Promotional image for White Collar
Image credit: USA

This is the most obvious choice of the bunch. In fact, since these two shows were on the air at the same time and had somewhat similar vibes and names, they often got confused. White Collar follows brilliant con man Neal Caffrey (played by the sparkling Matt Bomer) as he consults with and often builds shennanagans around FBI White Collar Special Agent Peter Burke (Tim DeKay). The two have great chemistry and a really interesting relationship. It makes for a fun watch, with interesting cons (for those who like that sort of thing), smart people, and clothes that feel very 2010.

Elementary

Promotional image for Elementary
Image credit: CBS

Johnny Lee Miller and Lucy Liu lead this American adaptation of Sherlock Holmes as Holmes and Watson, respectively. The show takes place in New York City and is really quite incredible in the way that it manages cases-of-the-week with the ongoing progression of the (non-romantic) relationship between Holmes and Watson, as well as Sherlock's struggle with addiction. While Elementary totally functions as your basic procedural, it also works as a wonderful exploration of character and how people develop over time in response to others in their lives.

Leverage/Leverage: Redemption

Promotional image for Leverage
Image credit: TNT

Now this show is a little sillier than the others on this list, but it does deserve a spot here. Suits, in my book, is along the genre of "competency media," i.e. things you watch because the people in it are very good at their jobs. While all of the shows on this list also fall into that category, Leverage and the subsequent revival Leverage: Redemption takes that competency to silly excitement.

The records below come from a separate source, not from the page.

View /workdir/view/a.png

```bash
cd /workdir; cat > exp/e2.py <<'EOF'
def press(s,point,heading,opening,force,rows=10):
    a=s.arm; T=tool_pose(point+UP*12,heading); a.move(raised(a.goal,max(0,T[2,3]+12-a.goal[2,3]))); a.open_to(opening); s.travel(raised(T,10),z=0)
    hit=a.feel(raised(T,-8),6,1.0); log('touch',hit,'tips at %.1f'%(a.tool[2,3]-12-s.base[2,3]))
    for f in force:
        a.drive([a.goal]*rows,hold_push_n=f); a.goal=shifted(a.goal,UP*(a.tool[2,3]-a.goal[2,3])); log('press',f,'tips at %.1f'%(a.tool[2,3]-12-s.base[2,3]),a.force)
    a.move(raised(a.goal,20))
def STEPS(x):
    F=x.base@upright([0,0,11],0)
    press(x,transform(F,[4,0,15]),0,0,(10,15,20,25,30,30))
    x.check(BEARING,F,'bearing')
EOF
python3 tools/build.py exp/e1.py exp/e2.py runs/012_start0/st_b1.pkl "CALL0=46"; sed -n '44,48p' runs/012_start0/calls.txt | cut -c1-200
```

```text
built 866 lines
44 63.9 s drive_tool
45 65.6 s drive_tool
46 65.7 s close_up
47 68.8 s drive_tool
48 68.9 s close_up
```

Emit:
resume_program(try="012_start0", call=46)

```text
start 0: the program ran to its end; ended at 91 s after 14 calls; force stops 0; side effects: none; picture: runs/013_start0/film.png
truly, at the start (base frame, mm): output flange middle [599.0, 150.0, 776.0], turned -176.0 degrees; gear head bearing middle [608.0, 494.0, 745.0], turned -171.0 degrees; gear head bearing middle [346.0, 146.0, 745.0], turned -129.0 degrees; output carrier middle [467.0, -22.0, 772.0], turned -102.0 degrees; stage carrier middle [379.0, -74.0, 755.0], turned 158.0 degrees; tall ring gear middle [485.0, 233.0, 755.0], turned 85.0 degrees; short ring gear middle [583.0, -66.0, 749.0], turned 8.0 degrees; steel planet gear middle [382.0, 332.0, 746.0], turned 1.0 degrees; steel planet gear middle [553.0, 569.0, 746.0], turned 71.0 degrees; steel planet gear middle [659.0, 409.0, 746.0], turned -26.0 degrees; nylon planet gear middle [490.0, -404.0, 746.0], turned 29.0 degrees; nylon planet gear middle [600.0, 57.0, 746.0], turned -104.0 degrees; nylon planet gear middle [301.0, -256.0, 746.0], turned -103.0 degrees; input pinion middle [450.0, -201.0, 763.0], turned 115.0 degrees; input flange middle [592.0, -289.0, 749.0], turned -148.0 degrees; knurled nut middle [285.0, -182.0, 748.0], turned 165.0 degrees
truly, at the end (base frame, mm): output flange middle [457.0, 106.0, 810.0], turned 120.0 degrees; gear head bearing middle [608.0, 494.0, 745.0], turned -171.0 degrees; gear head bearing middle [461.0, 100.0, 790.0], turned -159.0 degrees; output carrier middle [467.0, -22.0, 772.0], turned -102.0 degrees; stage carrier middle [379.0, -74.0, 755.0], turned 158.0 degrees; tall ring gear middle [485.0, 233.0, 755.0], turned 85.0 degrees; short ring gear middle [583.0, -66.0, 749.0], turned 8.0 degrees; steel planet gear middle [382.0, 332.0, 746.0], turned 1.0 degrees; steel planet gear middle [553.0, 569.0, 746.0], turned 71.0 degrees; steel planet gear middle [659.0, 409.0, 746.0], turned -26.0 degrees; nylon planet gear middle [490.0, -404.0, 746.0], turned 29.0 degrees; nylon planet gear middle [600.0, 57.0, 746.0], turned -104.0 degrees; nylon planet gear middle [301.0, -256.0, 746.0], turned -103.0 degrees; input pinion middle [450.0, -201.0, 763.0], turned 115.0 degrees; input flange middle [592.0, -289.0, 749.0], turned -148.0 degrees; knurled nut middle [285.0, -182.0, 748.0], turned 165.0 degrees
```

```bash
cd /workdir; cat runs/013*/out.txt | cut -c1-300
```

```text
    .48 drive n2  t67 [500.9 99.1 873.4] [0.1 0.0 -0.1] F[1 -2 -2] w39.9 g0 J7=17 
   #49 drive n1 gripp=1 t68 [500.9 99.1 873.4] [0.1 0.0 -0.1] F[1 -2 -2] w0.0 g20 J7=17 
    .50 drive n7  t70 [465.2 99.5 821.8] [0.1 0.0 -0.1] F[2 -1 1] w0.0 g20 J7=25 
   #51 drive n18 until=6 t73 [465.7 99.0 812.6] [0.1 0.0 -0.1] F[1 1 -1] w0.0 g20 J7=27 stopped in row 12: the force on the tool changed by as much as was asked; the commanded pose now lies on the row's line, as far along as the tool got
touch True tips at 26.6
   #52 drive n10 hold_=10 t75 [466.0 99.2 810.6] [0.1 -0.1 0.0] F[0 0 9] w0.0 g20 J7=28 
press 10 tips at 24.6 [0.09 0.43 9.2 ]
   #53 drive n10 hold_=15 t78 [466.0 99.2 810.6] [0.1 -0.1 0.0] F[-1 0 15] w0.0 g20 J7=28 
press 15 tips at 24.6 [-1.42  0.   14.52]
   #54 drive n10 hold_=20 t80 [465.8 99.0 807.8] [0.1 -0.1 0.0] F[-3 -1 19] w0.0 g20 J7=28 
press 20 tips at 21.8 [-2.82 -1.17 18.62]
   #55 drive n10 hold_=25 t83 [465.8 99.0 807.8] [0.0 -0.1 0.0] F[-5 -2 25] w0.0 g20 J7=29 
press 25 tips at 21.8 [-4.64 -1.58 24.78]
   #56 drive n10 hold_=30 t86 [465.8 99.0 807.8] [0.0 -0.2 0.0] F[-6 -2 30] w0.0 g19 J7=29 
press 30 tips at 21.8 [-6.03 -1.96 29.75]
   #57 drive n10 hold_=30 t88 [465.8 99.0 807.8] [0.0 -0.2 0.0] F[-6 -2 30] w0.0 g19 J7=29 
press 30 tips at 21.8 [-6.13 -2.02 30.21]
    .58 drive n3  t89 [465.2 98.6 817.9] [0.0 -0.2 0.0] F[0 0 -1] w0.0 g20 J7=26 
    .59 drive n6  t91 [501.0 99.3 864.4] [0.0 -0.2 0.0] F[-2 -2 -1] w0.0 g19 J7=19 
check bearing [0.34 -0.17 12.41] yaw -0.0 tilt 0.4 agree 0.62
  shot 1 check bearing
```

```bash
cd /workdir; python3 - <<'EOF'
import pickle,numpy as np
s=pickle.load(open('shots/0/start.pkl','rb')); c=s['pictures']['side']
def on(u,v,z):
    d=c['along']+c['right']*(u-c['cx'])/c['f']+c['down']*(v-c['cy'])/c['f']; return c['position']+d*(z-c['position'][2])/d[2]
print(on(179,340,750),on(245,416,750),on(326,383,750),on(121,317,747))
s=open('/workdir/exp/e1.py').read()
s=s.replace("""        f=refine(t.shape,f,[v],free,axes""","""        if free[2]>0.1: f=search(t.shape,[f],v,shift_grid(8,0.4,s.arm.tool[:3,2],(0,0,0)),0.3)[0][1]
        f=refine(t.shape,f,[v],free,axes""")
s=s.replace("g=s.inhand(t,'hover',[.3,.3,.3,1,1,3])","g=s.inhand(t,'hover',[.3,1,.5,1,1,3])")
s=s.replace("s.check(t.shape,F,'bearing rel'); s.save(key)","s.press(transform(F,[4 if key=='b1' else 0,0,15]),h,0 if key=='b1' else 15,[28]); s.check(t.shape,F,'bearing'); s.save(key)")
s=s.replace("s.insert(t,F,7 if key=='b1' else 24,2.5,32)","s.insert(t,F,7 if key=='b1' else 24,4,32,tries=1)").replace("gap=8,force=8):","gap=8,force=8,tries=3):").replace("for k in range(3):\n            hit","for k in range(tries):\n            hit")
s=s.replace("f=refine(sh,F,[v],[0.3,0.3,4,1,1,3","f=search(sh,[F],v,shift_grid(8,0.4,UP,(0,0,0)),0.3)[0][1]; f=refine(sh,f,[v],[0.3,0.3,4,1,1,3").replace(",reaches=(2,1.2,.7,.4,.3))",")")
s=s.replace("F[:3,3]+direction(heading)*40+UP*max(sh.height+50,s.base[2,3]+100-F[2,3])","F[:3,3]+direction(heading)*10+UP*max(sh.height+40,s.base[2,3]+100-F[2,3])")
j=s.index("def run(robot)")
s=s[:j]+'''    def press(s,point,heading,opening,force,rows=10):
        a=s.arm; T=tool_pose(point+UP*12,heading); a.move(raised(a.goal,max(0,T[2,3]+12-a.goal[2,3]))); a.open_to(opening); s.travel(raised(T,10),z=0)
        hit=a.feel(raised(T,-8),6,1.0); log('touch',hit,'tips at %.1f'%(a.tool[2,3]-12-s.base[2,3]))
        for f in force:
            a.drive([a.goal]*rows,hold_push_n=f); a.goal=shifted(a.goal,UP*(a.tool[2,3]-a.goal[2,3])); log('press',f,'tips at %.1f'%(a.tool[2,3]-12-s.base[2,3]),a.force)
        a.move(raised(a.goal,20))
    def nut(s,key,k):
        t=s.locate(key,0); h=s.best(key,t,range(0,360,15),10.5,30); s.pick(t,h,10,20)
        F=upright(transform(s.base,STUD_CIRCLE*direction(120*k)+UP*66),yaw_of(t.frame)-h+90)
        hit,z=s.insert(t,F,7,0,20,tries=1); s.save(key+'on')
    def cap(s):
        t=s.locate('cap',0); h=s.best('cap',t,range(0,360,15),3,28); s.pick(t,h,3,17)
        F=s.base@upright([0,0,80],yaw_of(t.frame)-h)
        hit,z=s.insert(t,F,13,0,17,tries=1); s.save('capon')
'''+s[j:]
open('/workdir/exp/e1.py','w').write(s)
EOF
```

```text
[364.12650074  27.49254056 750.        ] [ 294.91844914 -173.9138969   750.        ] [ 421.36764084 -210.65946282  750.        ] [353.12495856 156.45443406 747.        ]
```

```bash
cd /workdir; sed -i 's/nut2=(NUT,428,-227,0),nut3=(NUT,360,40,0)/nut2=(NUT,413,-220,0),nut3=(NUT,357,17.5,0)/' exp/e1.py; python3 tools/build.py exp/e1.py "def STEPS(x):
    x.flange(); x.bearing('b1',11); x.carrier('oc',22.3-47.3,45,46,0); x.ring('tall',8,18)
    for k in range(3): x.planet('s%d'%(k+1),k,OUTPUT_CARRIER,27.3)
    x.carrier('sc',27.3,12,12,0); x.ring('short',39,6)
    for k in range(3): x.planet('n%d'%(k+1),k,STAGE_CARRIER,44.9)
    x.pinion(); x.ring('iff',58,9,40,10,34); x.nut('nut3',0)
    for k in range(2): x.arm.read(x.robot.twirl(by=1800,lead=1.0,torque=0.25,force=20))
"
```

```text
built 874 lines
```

Leverage follows a group of ex-thieves, all with their individual skills, as they turn those skills to help people who have been unjustly treated by those in power. If you like heists, this is the show for you. And the show also happens to do a great job of tackling real-life injustices like for-profit prisons, companies polluting local water sources, and the treatment of farm workers.

NCIS

Promotional image for NCIS
Image credit: CBS

The good part of NCIS is that once you start watching it, you'll never run out of show to watch. With 20 seasons and a whopping 400+ episodes, you'd really have to be bingeing to make a dent in this show. Don't worry, though: it's a procedural, not a drama, so if you miss a scene here or there, you wont be lost in the plot. NCIS isn't the most flashy show in the world, but it's solid and has a great cast led (at least for the first dozen or so seasons) by a quietly solid Mark Harmon. Over the years, the cast changes, but the show manages to maintain good quality, which is probably why it's been on the air so long - and has launched countless spinoffs, despite having been a spinoff of JAG itself. (Remember JAG?)

The Good Wife

Promotional image for The Good Wife
Image credit: CBS

You didn't think we'd finish this list without one of the most beloved contemporary lawyer dramas of all time, did you? The Good Wife is the way to go if you're feeling more drama than fun after Suits. After Alicia Florrick's (Julianna Margulies) politician husband is jailed amidst a political scandal, Florrick returns to her previous life as a lawyer to support her family. After years of being away from her professional life to be a "good wife" to her husband, she has to face what comes next for her on her own. The Good Wife has an absolutely stellar cast (including the great Christine Baranski), and is definitely a strong contender for a show to watch after Suits, if you want something specifically lawyer-based.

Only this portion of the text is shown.